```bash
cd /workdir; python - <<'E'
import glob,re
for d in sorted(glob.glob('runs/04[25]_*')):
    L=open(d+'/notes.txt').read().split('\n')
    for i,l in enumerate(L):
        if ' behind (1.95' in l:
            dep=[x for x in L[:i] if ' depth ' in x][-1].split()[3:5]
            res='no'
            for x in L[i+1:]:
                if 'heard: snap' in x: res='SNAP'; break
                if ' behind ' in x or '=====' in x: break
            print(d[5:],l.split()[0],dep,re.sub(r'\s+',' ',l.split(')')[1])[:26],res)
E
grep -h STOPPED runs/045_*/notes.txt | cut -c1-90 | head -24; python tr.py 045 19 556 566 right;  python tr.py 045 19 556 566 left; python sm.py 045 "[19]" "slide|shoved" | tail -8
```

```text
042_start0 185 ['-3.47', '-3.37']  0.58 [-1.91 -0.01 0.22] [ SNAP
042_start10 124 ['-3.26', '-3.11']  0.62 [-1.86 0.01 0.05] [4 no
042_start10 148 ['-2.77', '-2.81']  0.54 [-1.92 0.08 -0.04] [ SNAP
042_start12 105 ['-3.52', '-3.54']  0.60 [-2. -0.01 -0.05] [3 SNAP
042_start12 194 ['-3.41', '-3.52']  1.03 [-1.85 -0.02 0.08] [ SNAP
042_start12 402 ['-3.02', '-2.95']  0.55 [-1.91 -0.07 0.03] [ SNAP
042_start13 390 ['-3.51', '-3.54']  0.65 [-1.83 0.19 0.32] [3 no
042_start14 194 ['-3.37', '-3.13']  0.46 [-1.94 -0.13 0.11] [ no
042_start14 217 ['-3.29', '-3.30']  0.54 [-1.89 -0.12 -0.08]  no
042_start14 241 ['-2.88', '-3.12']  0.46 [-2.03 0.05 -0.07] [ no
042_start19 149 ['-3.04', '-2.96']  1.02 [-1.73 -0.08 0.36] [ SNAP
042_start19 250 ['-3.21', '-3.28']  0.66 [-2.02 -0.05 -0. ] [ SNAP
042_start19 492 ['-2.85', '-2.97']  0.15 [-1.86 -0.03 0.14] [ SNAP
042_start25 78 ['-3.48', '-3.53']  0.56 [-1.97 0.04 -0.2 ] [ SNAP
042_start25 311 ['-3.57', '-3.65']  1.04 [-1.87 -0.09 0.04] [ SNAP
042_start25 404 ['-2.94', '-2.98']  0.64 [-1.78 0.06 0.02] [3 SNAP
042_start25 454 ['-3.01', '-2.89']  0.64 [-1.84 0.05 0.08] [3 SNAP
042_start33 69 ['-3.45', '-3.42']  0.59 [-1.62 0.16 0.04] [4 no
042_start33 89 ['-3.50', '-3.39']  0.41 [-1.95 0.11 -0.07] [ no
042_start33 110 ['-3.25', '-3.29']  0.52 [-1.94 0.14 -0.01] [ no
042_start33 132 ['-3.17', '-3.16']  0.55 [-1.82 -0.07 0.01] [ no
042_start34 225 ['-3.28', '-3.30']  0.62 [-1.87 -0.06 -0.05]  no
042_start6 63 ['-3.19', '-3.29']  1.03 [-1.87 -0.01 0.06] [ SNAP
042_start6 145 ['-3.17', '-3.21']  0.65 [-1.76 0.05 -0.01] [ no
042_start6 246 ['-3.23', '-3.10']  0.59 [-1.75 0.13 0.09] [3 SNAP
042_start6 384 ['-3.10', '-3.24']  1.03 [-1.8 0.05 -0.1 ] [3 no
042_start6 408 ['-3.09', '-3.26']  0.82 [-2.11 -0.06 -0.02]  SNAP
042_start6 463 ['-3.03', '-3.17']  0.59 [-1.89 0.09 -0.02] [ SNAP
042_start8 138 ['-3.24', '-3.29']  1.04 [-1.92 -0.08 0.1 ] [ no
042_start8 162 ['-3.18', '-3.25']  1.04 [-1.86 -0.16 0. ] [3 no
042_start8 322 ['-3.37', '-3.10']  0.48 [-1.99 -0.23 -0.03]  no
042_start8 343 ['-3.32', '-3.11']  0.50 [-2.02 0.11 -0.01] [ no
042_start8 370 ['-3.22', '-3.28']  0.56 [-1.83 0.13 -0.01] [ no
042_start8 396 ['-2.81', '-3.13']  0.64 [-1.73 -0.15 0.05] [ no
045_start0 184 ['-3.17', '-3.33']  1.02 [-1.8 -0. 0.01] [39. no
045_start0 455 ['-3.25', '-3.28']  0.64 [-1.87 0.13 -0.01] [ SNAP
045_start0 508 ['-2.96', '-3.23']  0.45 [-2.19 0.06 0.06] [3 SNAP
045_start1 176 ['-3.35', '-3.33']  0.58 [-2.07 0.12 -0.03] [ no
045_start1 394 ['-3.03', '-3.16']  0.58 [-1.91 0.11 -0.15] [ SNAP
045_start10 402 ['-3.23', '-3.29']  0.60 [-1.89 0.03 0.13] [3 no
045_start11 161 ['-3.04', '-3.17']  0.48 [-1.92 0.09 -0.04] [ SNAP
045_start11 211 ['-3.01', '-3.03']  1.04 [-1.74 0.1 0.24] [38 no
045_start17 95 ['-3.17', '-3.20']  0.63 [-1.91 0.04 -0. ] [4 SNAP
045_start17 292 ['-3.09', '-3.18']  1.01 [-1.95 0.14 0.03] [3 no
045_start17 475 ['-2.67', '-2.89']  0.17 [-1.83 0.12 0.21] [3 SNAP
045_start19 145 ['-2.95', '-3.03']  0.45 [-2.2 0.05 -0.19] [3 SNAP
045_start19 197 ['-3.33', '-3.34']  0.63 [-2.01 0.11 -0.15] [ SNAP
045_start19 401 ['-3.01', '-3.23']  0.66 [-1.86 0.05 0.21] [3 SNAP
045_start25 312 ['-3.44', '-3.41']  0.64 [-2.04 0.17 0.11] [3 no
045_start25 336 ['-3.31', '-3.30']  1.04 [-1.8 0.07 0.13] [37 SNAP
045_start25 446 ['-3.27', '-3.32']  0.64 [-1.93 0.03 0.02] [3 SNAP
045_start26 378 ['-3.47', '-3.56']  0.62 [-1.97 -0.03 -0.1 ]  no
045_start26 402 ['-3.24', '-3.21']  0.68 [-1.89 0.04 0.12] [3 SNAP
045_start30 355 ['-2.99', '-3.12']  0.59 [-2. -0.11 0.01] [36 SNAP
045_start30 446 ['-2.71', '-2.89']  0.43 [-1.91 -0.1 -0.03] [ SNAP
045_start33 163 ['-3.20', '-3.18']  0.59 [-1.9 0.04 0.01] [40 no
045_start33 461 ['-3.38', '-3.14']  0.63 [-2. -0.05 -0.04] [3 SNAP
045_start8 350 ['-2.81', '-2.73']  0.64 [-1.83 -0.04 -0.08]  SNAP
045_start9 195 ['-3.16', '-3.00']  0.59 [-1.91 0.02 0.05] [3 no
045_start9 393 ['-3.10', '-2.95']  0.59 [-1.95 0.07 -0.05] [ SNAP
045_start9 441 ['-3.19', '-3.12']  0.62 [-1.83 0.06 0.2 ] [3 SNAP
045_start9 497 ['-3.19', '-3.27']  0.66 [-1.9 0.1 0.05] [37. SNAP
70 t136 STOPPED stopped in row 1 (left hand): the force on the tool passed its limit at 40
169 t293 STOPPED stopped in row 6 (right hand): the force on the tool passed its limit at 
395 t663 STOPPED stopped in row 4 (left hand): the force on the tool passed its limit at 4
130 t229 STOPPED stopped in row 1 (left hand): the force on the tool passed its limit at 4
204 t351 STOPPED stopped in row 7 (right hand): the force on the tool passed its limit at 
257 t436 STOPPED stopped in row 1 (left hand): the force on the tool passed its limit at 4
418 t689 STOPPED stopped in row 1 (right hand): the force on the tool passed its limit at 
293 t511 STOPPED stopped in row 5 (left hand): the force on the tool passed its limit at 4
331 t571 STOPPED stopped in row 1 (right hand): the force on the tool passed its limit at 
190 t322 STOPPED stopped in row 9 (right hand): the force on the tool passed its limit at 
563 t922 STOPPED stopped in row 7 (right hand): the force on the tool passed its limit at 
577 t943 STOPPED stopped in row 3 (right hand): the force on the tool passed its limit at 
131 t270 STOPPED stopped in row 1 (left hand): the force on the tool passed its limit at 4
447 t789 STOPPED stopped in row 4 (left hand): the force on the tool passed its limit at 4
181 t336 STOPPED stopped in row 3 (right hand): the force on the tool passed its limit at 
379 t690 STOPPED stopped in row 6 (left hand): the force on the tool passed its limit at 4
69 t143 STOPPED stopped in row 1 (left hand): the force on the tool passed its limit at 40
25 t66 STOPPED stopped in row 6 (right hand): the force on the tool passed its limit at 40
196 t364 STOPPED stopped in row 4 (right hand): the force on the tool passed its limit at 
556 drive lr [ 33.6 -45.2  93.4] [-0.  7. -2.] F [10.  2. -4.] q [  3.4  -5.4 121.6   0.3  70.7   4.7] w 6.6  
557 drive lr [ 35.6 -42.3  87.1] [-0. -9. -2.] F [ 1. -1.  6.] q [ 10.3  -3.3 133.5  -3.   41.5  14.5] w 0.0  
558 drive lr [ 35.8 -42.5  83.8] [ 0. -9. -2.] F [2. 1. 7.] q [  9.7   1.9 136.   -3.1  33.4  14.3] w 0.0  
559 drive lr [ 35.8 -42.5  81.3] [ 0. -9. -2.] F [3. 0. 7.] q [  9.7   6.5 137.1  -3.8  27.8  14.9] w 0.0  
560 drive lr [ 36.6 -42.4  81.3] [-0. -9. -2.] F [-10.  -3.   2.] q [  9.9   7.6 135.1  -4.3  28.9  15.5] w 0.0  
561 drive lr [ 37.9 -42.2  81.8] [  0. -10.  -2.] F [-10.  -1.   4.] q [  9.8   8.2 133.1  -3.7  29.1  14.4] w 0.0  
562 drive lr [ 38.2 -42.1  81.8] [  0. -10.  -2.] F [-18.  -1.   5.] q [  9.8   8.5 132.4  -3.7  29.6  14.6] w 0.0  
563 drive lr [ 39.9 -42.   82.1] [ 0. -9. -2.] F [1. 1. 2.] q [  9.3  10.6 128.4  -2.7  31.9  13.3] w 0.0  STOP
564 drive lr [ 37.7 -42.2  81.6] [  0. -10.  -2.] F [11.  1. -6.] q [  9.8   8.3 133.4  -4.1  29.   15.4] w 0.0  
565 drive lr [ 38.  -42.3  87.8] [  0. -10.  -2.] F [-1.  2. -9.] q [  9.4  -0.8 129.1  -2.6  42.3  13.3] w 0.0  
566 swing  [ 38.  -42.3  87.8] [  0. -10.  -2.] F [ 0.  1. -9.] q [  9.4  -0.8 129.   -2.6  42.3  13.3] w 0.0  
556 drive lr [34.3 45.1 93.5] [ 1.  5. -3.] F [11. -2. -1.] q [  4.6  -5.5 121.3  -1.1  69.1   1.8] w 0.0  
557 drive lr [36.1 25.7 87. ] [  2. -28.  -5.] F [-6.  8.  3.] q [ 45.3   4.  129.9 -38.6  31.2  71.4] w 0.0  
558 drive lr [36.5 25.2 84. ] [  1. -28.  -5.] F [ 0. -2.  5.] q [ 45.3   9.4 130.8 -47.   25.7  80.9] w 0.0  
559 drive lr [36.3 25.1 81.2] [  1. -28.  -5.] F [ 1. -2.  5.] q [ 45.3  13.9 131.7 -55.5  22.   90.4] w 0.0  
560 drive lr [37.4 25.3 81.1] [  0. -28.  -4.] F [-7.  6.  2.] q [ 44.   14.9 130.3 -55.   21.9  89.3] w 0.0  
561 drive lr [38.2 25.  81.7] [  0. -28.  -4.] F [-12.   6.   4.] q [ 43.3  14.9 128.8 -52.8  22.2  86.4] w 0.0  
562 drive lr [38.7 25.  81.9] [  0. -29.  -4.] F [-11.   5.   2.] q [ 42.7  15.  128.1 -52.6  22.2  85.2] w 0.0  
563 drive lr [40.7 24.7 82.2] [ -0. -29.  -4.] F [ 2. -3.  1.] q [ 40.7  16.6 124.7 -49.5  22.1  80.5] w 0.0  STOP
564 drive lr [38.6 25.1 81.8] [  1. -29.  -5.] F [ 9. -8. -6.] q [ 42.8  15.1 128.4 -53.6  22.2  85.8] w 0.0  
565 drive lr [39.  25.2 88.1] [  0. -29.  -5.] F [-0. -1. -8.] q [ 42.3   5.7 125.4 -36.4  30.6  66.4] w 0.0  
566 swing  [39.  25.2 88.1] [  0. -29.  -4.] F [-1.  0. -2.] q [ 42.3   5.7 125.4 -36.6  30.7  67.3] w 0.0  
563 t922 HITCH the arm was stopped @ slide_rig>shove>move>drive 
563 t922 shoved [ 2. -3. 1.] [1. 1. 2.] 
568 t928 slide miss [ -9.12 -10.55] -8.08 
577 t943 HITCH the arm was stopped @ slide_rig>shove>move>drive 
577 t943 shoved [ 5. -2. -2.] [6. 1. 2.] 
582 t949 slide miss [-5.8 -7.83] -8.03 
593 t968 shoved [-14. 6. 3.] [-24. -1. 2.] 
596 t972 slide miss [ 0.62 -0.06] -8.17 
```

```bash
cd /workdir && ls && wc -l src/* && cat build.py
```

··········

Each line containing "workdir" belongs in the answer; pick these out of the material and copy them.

cd /workdir; python - <<'E'
cd /workdir && ls && wc -l src/* && cat build.py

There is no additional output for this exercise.